By Christine Dubois
Bishop
George Thomas’ mother says he was a good boy who never gave her any trouble.
Except for the time he put poker chips in a cake pan and popped it into a heated oven. Or the time he helped get the family car ready for a vacation trip by filling the gas tank with the garden hose.
Bishop Thomas grew up in a large, close, devoutly Catholic family in Butte, Mont. He was the second of five children. The family lived modestly, but always had enough for the basics – unlike some families in the mining-dependent town. When the Anaconda Copper Mining Company went on strike, children would pass out at school because they hadn’t eaten.
“Growing up in Butte helped me understand what it means to have to struggle for a living,” said Bishop Thomas. “I’ve always had a sensitivity for people who have faced hardship and struggle.” His dad managed the local J.C. Penney store and later the local Safeway. Young Thomas earned money for school supplies by mowing grass, shoveling snow and helping his father deliver catalogs.
As a child, he was known as the neighborhood organizer. He would gather kids together for games of baseball, hide-and-seek or kick the can. It wasn’t hard to find playmates – he had 28 first cousins in town.
“I’d round up the whole neighborhood and we’d spend the day playing,” he recalled. “It was a simple life.”
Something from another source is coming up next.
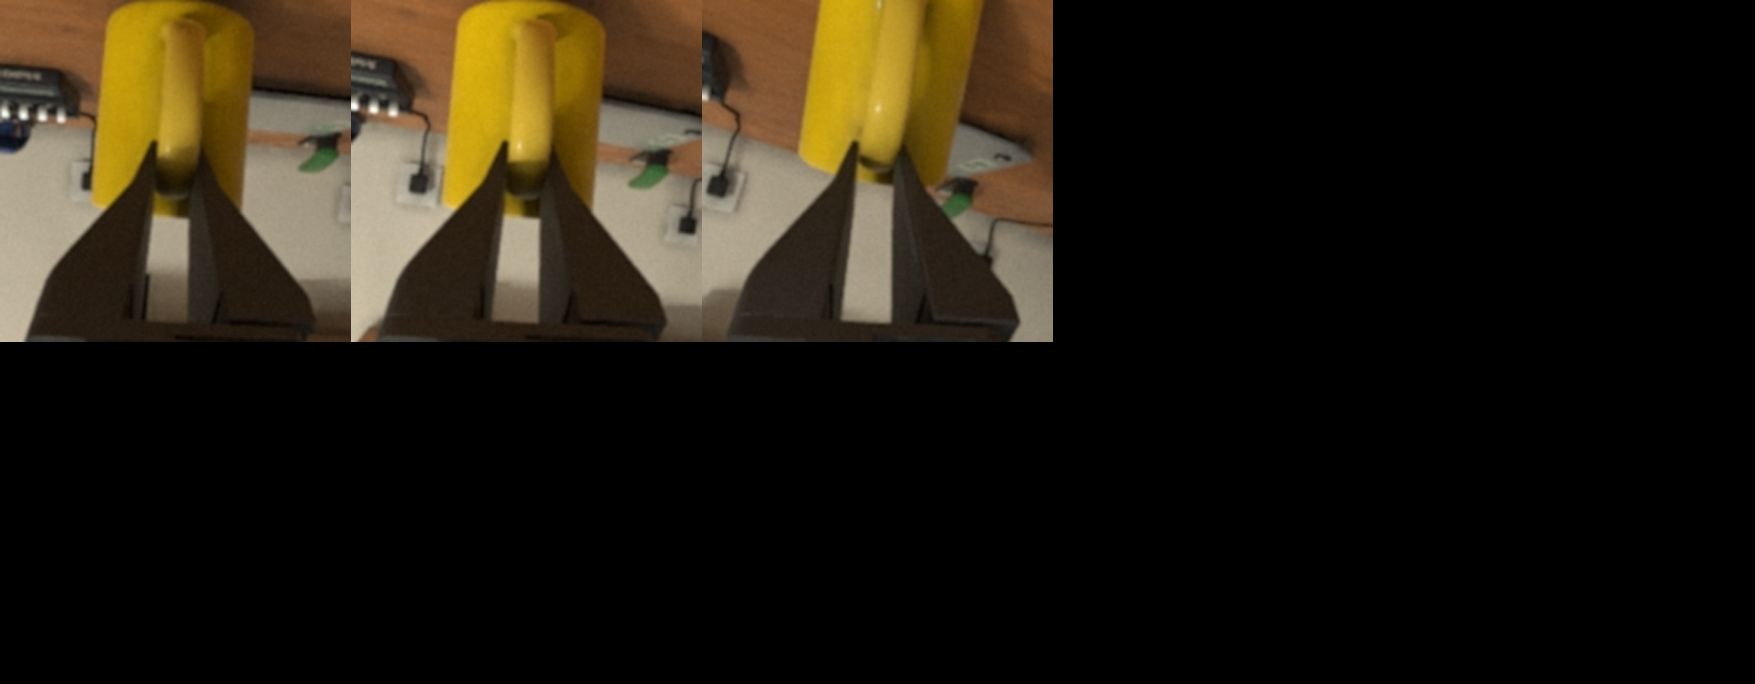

On summer Sundays, the clan would gather for picnics. In the winter, they’d skate together and build igloos and snowmen.
Bishop Thomas loved animals and made pets of mice, birds, frogs, chipmunks and rabbits. He looked forward to autumn, when he could go hunting with his dad, grandfather and uncles.
His grandfather taught him to fly fish. On his first trip to the Big Hole River, he reached back to cast – and caught the fly in the tree overhead.
“I had to break it to my grandfather that I’d lost his best fly,” he recalled. “He just laughed. ... Some of my happiest days were out in the wide open spaces in Montana.”
At St. Anne Catholic School, he learned to study hard and respect his teachers. He was well liked and a good student. His favorite subjects were literature, theology and history.
His younger brother, Don Thomas, who now lives in Missoula, remembers the bishop as a mischievous child with a creative flair for practical jokes.
One
night Don was roused from sleep by the feel of something sharp crawling across
his cheek. Opening his eyes, he saw a large silver spider lying on his pillow
and began screaming hysterically. By the time their mom rushed in, her older
son was “sleeping” soundly on the top bunk, the foil spider he’d lowered onto
his brother’s bunk safely hidden under his pillow.
Bishop Thomas was also good at delegating. When his mother left him in charge of cleaning the house and baby-sitting his younger siblings, he appointed himself the “Robot Master” and directed the other “robots” to do the work. “Then Mom would come home and he’d get all the credit,” Don recalled. “He was an administrator from the word go.”
All’s forgiven now, of course. “He’s very generous with his time and committed to his family,” said Don. “He’s the best brother I could ever ask for.”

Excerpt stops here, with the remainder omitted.